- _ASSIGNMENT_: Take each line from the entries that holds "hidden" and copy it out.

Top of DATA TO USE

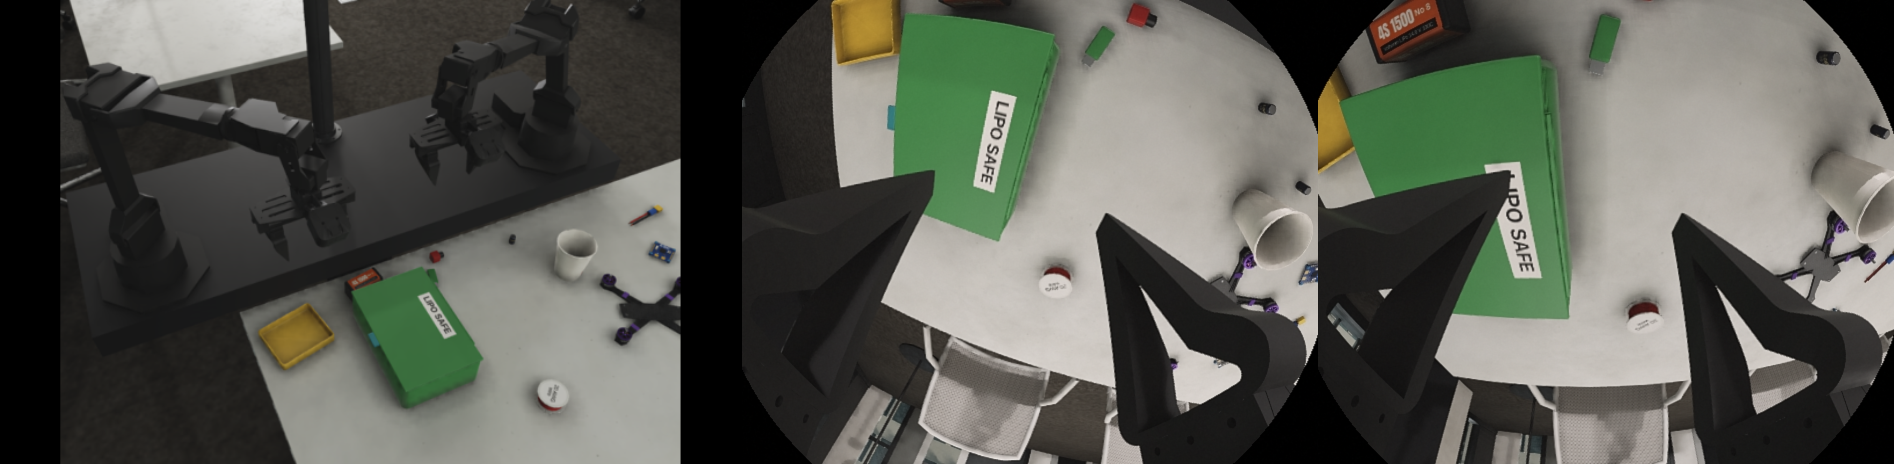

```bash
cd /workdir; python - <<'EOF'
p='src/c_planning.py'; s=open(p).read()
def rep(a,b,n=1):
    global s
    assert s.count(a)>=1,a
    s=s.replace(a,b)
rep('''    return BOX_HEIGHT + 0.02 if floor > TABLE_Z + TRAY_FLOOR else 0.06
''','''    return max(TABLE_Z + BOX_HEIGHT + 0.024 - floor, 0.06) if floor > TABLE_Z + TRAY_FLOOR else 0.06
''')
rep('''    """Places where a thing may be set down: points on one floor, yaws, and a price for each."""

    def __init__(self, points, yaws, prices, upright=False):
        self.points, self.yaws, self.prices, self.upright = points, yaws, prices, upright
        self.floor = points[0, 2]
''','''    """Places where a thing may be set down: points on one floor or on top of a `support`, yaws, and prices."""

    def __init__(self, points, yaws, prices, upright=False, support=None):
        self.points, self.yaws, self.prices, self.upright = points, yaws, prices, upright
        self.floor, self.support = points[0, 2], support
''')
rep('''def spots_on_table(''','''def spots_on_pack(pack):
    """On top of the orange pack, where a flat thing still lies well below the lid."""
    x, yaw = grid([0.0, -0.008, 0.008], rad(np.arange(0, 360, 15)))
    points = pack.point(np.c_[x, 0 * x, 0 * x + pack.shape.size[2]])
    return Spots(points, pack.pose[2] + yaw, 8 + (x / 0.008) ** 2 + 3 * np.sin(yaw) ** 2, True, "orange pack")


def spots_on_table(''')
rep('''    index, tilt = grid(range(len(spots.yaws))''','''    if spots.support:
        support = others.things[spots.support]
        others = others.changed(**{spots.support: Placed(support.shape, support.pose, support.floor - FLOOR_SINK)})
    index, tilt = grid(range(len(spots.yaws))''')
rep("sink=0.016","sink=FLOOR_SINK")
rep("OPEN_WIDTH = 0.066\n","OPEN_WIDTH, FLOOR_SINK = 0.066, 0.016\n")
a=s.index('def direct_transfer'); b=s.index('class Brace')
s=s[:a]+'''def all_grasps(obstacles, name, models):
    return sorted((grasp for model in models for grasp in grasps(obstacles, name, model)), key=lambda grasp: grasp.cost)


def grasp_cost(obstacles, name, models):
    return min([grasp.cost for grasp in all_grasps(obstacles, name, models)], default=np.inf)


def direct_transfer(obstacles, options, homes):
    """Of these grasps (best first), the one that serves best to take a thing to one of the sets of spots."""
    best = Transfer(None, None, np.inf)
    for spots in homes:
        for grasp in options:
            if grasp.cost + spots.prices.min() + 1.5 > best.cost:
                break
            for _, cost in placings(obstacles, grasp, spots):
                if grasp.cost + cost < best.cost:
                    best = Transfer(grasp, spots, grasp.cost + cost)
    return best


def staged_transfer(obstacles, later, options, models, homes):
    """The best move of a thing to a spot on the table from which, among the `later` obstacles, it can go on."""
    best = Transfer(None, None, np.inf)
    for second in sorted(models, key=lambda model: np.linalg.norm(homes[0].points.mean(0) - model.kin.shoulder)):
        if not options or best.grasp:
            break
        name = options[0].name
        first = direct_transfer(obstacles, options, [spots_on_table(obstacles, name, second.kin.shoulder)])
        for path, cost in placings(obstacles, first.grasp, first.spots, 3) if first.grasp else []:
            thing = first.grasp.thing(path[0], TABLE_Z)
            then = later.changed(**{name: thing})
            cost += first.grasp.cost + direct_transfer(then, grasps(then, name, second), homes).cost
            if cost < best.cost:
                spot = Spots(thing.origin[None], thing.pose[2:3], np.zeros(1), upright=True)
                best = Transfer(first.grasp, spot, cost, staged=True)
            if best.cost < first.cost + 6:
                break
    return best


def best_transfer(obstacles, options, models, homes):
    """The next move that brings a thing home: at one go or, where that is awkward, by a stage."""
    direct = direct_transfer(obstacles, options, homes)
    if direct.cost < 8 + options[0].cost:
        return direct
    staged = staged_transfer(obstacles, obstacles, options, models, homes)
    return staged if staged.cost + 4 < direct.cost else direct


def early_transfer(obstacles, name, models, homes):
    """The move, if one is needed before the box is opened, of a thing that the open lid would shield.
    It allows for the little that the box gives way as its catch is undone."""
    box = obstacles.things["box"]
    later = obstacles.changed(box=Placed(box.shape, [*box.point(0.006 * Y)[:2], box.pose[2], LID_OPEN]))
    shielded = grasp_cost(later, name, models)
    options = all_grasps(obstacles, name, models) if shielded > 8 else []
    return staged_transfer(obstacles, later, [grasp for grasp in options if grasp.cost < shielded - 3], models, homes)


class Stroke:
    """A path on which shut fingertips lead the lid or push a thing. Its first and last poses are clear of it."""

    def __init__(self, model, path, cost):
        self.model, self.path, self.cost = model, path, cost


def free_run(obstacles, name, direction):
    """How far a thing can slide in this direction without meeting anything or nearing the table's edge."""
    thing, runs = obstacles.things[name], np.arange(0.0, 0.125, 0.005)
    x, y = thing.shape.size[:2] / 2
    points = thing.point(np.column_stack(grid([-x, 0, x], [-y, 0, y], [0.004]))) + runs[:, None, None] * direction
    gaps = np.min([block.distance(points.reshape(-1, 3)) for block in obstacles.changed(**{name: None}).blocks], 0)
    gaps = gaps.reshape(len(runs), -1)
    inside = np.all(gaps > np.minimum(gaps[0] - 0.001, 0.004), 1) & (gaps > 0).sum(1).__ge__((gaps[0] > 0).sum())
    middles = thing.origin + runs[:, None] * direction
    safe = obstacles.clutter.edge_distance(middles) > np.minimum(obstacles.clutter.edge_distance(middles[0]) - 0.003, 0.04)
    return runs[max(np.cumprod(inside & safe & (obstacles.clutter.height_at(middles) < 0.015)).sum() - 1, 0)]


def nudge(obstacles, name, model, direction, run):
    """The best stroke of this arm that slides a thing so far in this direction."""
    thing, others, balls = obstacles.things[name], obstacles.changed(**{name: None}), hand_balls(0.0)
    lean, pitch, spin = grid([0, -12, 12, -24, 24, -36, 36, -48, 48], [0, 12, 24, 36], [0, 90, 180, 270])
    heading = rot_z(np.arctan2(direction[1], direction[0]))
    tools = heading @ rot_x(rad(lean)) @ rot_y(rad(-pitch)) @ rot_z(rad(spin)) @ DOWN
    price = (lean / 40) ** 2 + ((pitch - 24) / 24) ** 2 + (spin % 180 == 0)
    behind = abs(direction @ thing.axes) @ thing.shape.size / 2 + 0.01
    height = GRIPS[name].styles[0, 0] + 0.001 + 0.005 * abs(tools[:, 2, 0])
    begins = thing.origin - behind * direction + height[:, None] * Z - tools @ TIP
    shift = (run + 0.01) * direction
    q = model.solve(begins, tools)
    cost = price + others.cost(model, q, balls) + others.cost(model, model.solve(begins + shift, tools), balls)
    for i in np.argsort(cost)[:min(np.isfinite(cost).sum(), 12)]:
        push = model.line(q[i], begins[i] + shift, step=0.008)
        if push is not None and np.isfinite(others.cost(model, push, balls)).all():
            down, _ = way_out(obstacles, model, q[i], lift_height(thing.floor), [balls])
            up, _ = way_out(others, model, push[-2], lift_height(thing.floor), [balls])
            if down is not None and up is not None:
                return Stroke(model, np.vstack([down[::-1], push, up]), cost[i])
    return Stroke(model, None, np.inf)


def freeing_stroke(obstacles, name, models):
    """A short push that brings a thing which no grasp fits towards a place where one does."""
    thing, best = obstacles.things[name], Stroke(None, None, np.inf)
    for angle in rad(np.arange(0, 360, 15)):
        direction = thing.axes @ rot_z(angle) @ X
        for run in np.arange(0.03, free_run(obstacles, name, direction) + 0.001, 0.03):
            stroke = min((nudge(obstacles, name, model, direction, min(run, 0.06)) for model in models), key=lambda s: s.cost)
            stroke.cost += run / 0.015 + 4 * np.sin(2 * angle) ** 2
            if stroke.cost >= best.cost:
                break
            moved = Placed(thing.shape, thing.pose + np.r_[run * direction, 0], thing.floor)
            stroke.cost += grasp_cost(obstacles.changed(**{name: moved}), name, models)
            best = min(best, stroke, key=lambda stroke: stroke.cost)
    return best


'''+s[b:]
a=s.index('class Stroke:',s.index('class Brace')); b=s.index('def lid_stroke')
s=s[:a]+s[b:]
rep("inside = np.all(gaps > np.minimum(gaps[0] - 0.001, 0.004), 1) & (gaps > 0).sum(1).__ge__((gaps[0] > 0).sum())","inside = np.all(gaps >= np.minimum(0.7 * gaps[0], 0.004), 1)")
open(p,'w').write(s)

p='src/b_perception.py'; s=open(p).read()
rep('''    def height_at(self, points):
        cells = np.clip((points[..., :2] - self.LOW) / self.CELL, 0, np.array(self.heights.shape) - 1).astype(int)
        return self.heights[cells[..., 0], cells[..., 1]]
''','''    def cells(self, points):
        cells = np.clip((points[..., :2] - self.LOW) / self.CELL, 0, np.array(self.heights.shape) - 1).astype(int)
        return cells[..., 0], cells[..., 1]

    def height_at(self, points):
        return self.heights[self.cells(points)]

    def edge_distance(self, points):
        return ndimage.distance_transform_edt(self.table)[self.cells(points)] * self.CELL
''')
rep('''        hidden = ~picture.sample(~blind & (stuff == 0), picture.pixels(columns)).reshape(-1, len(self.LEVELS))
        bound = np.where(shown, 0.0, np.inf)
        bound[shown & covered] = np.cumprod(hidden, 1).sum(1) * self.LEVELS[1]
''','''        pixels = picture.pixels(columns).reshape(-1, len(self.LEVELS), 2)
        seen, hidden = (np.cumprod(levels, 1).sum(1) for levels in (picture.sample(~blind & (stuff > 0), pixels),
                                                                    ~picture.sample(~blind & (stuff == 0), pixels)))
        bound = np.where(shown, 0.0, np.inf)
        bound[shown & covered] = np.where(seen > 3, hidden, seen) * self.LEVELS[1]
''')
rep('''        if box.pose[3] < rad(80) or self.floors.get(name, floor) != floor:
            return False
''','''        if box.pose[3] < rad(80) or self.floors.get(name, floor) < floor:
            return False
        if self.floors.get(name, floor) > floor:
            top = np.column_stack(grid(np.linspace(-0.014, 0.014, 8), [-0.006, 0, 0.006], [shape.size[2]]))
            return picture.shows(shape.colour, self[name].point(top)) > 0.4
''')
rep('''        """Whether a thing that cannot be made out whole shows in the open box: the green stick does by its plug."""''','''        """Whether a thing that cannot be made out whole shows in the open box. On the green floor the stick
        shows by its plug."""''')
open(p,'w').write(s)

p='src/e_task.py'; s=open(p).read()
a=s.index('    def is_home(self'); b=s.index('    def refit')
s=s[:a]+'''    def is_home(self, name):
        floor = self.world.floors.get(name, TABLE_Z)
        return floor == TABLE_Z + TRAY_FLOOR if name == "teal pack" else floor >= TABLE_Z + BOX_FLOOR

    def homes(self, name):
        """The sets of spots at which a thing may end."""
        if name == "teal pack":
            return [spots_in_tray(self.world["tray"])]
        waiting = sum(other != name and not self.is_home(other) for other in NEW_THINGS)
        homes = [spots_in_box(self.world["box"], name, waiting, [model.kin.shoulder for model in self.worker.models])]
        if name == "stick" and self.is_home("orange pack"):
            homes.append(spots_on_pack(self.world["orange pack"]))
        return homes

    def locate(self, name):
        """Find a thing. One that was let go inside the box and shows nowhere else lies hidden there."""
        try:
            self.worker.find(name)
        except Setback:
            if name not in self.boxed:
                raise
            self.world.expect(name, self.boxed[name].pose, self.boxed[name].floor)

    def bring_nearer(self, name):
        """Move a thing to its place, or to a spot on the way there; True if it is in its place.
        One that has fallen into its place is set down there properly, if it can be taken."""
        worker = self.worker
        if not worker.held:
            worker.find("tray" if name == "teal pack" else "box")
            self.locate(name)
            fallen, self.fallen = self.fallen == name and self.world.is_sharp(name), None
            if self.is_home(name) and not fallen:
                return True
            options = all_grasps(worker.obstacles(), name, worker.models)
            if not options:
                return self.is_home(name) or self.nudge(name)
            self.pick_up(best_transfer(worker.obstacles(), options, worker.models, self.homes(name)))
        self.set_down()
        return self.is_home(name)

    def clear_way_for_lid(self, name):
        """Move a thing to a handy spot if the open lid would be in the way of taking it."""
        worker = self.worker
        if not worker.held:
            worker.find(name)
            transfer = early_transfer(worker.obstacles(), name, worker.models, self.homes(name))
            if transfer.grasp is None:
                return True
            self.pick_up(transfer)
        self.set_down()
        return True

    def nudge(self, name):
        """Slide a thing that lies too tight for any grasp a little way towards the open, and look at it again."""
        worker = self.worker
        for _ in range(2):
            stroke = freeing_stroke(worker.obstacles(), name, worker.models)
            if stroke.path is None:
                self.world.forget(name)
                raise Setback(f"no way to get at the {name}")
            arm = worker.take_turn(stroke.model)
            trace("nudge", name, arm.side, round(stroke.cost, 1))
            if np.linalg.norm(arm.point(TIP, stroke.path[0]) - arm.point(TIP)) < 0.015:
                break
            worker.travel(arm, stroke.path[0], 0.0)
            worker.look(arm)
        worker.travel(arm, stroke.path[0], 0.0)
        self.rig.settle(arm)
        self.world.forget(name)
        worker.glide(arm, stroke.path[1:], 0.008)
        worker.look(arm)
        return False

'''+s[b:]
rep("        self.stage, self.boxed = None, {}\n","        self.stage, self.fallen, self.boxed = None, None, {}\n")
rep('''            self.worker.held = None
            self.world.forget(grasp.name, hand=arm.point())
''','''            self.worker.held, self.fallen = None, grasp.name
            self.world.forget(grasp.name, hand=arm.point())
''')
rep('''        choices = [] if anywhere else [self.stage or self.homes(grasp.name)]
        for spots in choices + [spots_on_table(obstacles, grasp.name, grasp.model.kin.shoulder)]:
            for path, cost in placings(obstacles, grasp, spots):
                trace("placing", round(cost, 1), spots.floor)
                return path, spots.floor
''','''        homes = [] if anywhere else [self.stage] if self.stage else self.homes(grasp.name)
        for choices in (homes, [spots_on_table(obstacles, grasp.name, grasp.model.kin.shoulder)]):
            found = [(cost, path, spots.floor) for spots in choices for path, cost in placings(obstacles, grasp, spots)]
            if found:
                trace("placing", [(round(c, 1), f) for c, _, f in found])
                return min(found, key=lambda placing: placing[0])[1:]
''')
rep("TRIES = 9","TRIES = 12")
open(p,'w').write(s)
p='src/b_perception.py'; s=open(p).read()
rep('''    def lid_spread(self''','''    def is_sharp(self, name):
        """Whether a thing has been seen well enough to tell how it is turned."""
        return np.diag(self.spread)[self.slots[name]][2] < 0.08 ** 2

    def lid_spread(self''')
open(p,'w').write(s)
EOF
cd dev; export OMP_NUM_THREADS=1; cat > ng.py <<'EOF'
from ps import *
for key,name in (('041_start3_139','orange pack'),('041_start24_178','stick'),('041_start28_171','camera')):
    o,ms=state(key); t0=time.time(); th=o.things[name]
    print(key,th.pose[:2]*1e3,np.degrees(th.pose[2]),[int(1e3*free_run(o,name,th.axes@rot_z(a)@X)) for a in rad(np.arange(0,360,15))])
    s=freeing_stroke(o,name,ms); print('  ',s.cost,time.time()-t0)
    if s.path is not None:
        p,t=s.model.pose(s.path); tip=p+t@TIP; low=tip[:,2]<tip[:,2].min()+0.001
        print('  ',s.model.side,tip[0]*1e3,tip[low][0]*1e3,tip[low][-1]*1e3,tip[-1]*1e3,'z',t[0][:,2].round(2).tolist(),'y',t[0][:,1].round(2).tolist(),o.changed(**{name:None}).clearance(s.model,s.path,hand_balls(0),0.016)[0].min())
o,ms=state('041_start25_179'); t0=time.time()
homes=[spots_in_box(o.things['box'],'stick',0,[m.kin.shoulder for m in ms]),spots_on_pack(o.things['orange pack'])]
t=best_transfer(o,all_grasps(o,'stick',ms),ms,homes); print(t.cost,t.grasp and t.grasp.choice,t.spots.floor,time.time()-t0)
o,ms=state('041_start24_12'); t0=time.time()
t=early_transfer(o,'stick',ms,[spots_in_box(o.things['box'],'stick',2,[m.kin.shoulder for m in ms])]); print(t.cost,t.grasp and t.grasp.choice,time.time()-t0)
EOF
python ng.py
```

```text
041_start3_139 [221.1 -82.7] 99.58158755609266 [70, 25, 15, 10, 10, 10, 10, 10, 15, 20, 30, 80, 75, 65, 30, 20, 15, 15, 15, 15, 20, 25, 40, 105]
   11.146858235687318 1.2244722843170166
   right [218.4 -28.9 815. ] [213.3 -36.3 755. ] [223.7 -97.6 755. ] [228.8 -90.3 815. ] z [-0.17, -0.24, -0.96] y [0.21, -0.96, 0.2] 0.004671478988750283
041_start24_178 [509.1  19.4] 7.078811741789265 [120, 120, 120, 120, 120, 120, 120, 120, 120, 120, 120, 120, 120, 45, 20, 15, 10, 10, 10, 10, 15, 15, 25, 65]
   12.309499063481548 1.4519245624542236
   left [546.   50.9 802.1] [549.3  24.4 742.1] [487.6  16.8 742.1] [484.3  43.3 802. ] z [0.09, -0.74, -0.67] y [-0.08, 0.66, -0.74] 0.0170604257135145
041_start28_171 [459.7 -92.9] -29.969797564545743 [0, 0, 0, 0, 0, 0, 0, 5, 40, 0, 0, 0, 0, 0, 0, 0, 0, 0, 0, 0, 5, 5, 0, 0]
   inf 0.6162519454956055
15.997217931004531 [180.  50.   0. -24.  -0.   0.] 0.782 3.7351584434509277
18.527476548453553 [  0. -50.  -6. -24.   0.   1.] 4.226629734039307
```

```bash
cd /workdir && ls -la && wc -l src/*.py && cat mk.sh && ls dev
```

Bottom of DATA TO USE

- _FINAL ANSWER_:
rep('''        hidden = ~picture.sample(~blind & (stuff == 0), picture.pixels(columns)).reshape(-1, len(self.LEVELS))
        bound[shown & covered] = np.cumprod(hidden, 1).sum(1) * self.LEVELS[1]
        seen, hidden = (np.cumprod(levels, 1).sum(1) for levels in (picture.sample(~blind & (stuff > 0), pixels),
        bound[shown & covered] = np.where(seen > 3, hidden, seen) * self.LEVELS[1]
        """Find a thing. One that was let go inside the box and shows nowhere else lies hidden there."""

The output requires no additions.